Le Bienheureux Frédéric ALBERT, en effet, né le 30 Septembre 1820, était prêtre de l'Eglise catholique.Ordonné à 23 ans, il fut nommé curé de la paroisse de Lanzo en Italie après avoir été longtemps chapelain à la cour royale. Homme sensible aux besoins de ceux qui l'entourent, dès son arrivée à Lanzo, il s'est laissé toucher par les misères morale et matérielle des populations.C'est ainsi, qu'il ouvrit un orphelinat, un pensionnat et une école maternelle.Les Soeurs Albertines sont alors  nées du besoin d'une Congrégation religieuse pour s'occuper de ces œuvres. Aujourd'hui encore, elles continuent à répandre l'esprit du bienheureux Frédéric ALBERT. Leur charisme est de vivre et de  témoigner de l'amour miséricordieux de Dieu à travers les œuvres de miséricorde corporelle et spirituelles. Elles vivent la spiritualité de saint Vincent de Paul avec une marque particulière : l'humilité souriante et la charité sans bruit.

Elles sont  actuellement présentes en Italie et au Bénin plus précisément à Parakou et à Pèrèrè pour le moment. Leur devise apostolique est de répondre aux besoins du milieu.

Frédéric ALBERT était un grand théologien mais un homme humble, simple, disponible, généreux du don de son temps et de sa vie. C'etait un homme de prière.

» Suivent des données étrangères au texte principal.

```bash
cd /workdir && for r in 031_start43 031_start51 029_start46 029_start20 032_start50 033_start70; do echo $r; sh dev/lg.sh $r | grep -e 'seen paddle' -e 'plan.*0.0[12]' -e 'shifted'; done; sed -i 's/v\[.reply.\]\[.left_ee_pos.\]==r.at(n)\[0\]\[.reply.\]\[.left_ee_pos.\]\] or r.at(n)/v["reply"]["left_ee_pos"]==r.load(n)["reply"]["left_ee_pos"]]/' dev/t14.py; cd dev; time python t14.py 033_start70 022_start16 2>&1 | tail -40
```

Pour lui,le plus important est de transformer sa vie  en prière et sa prière en vie.En témoigne son testament spirituel : «Priez!Priez!». Jusqu'au bout, le fondateur a imité le Christ qui dit justement :

«Il n'est pas de plus grand amour que de donner sa vie pour ceux qu'on aime». C'est ainsi, qu'un jour,  en travaillant à repeindre la voûte d'une chapelle, le bienheureux tombe du haut des échafaudages et meurt après deux jours d'agonie, à l'âge de 56 ans en 1876. Cette œuvre qu'il réalisait pour les jeunes,  rappelle encore à chaque sœur Albertine que son sacrifice par amour pour le Christ doit être entier.

Au cours de la Messe commémorative, comme le  symbole de ce nouveau départ, un plant de  bananier a été donné en offrande par les Sœurs Albertines.  Le bananier, en effet,  est une grande herbe qui ne vit jamais seul, sans donner de rejetons et dont les fruits se laissent depouiller pour offrir leur douceur et leurs multiples vertus thérapeutiques ( anti dépresseur,anti anémique, source d'eau).  Les sœurs y voient un appel à vivre leur vie communautaire en comptant les unes sur les autres, à répandre joie et bien être par leur présence, à se laisser humblement dépouiller de leur volonté propre pour se donner entièrement à Dieu. Le bananier vivant du fumier du jardinier, se laisse depouiller de ses cellules mortes pour une meilleure fécondité.Ainsi, par leur pauvreté et leur obéissance à Dieu, à  l'Eglise et  à l'institut,  elles comptent vivre une charité féconde en se donnant gratuitement là où le Christ les attend.